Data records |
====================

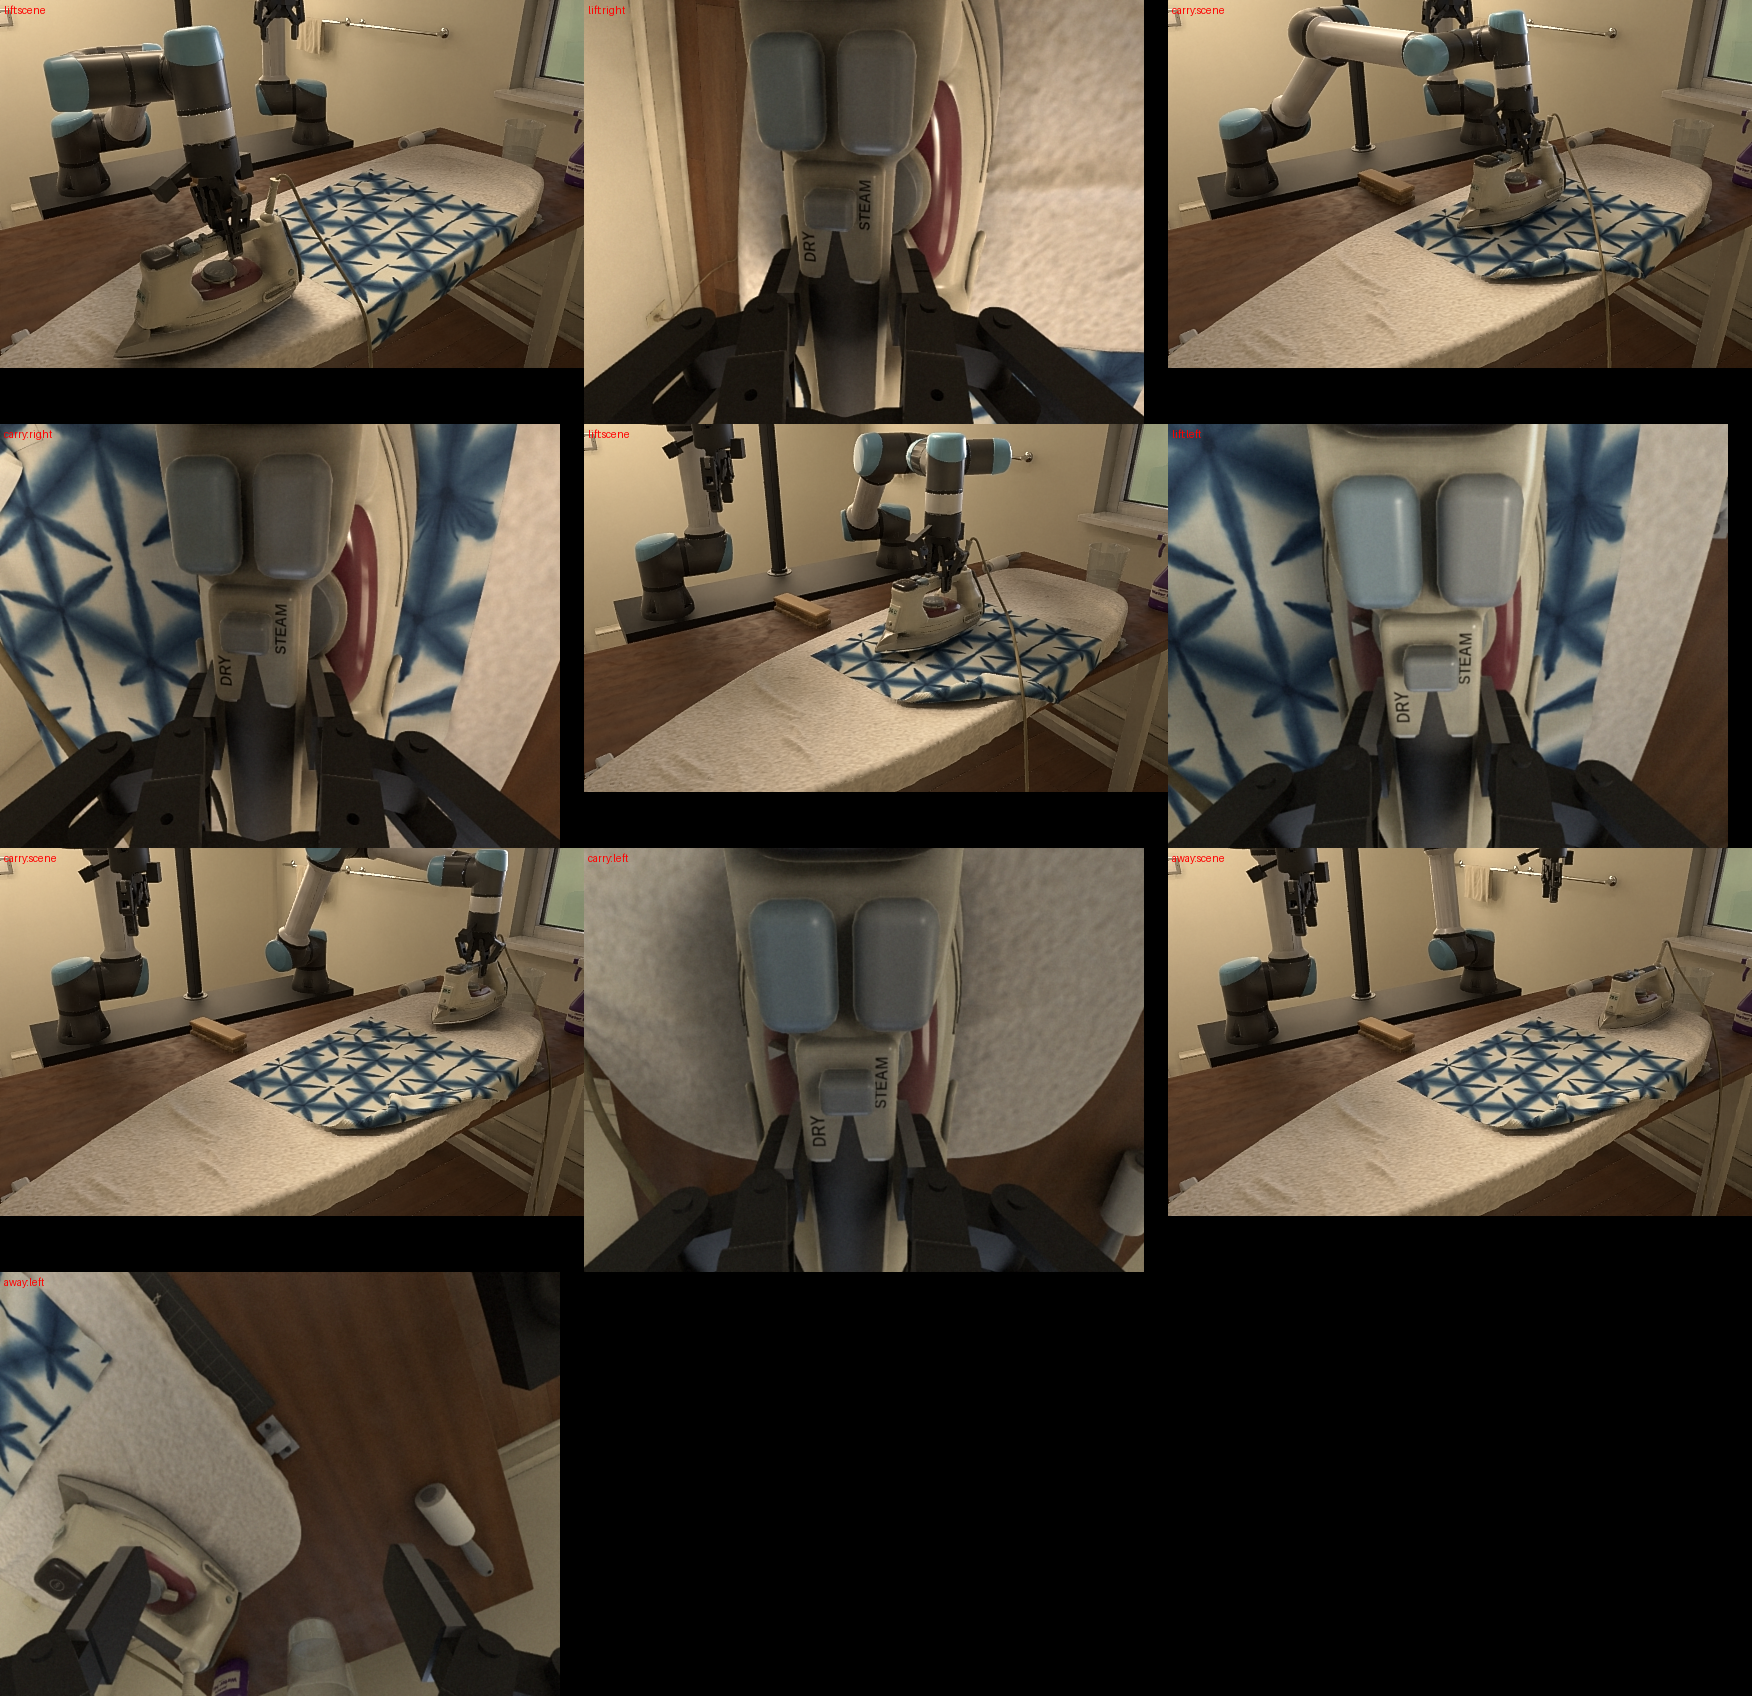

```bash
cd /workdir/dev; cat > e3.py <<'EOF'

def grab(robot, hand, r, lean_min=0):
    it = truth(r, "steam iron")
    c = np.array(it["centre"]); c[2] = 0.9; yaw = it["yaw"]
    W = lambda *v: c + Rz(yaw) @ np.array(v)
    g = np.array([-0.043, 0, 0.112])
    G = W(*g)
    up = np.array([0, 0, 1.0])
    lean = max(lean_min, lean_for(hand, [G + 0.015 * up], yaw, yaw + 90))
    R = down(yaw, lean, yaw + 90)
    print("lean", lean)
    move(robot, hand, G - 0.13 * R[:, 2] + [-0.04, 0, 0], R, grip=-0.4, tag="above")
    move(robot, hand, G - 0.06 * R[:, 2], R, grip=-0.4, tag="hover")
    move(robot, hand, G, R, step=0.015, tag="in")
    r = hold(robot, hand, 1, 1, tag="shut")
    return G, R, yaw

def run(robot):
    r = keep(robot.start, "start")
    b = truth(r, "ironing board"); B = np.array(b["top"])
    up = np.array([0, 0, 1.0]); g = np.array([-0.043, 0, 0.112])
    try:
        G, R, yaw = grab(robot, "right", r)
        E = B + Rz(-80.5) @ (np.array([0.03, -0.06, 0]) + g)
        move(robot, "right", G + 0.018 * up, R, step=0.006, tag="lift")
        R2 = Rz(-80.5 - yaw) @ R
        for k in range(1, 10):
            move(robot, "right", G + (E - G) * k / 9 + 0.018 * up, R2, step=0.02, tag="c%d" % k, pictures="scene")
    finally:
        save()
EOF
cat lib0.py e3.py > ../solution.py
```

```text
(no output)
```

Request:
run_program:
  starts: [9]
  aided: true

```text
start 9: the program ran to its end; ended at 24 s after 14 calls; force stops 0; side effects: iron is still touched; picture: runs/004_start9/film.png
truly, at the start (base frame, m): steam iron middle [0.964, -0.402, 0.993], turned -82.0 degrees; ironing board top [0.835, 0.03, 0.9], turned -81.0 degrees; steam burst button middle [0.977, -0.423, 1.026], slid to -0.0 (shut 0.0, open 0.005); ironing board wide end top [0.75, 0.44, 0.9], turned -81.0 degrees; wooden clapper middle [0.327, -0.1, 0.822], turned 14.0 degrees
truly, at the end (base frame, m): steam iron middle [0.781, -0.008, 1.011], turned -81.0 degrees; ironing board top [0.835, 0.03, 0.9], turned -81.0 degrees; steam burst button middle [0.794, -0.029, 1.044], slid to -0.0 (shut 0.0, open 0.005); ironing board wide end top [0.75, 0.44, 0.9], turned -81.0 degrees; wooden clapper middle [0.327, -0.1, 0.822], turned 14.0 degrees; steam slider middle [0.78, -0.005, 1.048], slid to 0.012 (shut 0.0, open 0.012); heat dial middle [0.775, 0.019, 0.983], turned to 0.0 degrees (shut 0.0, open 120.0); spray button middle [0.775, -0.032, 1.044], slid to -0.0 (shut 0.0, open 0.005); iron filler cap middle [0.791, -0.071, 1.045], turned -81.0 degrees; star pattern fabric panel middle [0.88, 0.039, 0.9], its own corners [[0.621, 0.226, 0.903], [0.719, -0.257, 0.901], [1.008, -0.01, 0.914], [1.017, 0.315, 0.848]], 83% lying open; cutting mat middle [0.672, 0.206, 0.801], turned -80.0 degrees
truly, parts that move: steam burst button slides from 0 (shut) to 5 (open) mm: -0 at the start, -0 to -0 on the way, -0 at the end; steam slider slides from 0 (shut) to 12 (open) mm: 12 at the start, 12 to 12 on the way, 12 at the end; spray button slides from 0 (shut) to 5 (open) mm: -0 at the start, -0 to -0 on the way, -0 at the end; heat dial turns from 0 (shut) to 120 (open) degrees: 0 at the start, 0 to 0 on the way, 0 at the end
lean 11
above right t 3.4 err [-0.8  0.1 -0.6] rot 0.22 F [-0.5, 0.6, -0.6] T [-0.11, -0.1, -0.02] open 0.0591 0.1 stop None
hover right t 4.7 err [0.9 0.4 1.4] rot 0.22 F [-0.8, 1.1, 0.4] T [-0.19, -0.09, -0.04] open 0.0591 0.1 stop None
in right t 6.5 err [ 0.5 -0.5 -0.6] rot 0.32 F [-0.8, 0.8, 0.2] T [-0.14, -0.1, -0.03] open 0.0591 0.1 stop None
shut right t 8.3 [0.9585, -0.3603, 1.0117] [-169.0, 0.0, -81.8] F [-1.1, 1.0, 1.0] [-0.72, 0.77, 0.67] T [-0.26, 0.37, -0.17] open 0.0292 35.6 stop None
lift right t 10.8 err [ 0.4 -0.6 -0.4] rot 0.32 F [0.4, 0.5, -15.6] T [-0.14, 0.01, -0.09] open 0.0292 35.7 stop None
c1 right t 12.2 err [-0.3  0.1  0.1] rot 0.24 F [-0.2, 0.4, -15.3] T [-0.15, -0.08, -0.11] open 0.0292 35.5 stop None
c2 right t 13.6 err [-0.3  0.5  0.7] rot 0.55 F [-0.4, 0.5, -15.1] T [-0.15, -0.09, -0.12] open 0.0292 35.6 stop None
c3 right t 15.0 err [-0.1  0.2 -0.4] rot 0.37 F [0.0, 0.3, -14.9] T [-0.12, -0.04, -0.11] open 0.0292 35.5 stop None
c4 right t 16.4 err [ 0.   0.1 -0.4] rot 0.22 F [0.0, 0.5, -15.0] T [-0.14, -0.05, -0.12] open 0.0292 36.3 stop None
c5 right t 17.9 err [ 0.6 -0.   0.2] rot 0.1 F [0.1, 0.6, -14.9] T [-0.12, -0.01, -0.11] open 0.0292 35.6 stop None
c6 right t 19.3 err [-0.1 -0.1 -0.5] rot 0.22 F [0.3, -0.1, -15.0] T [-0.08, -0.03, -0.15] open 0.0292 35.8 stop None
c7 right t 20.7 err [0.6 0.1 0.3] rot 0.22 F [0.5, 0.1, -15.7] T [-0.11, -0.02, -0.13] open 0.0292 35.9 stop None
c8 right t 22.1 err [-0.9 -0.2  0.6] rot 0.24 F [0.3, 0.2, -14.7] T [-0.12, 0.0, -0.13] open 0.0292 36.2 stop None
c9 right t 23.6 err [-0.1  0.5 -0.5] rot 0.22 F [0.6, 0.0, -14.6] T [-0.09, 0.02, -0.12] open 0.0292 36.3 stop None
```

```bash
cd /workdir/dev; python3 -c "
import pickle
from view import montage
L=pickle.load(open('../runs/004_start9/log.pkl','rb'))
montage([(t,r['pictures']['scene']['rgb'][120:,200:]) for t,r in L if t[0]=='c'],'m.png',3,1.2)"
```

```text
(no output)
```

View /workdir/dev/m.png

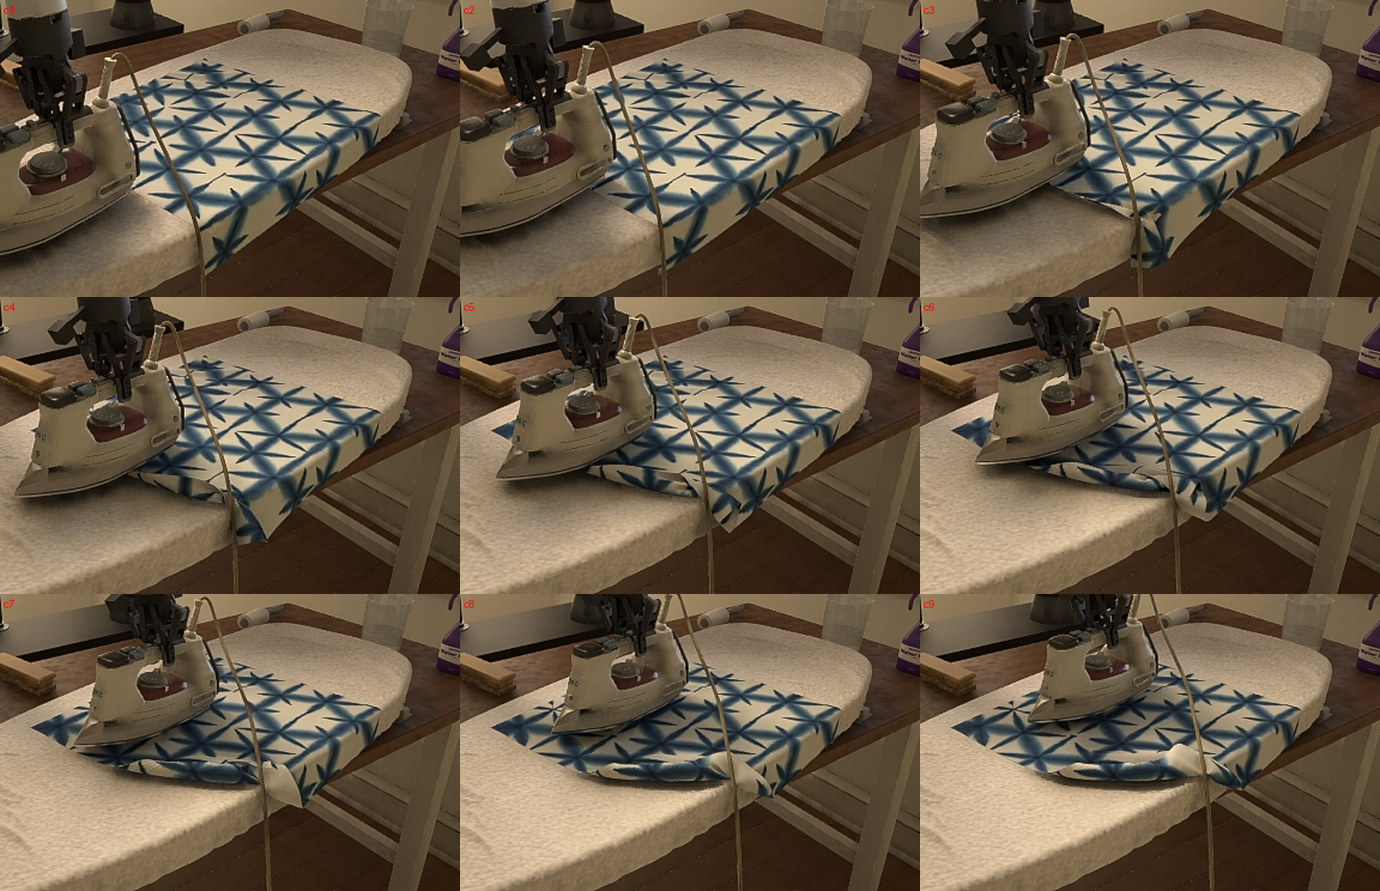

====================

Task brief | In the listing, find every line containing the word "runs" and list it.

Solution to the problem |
start 9: the program ran to its end; ended at 24 s after 14 calls; force stops 0; side effects: iron is still touched; picture: runs/004_start9/film.png
L=pickle.load(open('../runs/004_start9/log.pkl','rb'))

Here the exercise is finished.